Figure 6. Y4 inhibits lung metastasis and induces immune responses.

(a) Number of lung metastasis foci in BALBc/ByJ mice treated with mIgG1 or Y4 i.p. twice a week for 25 days. The centre line represents median, n=10 per group, *P<0.01, two-tailed Student's t-test. (b) Expression of immune markers verified by quantitative reverse transcriptase–PCR (qRT–PCR) of mRNAs extracted from lung tissues. Mean±s.d., n=5, *P<0.05, two-tailed Student's t-test. (c) Y4 activates complement, resulting in complement-dependent cytotoxicity in vitro. K9⁺ BEN cells and BT-549 cells were treated with Y4 for 2 h in the presence of either normal or heat-inactivated murine complement before LDH measurement.

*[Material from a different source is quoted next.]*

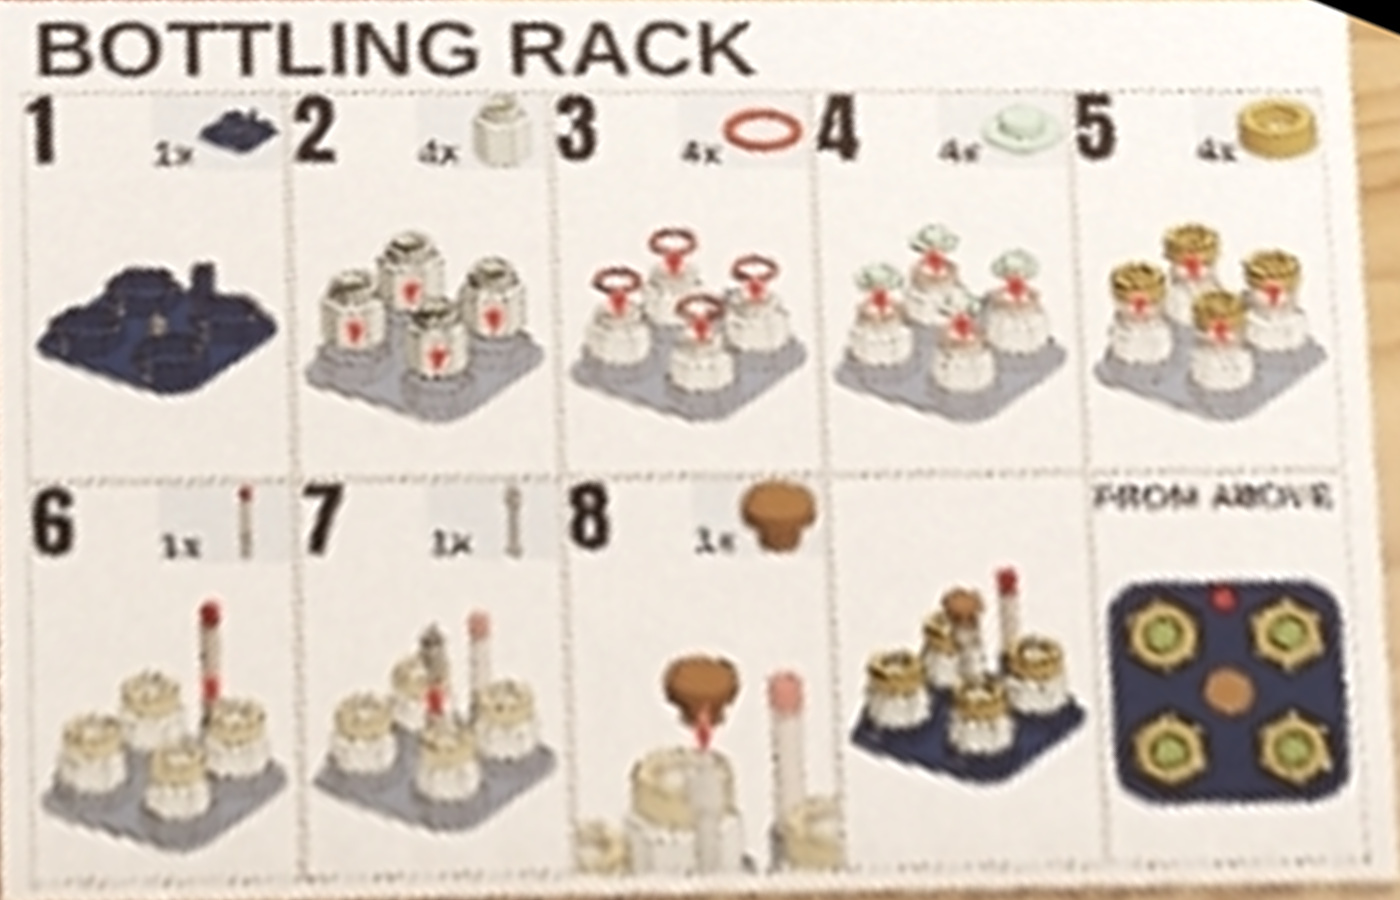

Mean±s.d., n=6, *P<0.05, two-tailed Student's t-test. (d) Y4 activates ADCC reporter cells. BEN cells were incubated with different doses of Y4 and mIgG1, and engineered murine Jurkat T cells stably expressing FCγRIII and an NFAT-response element that drives luciferase expression (NFAT-RE-luc2). Measured luciferase activity indicates ADCC induction. Mean±s.d., n=3, *P<0.01, two-tailed Student's t-test.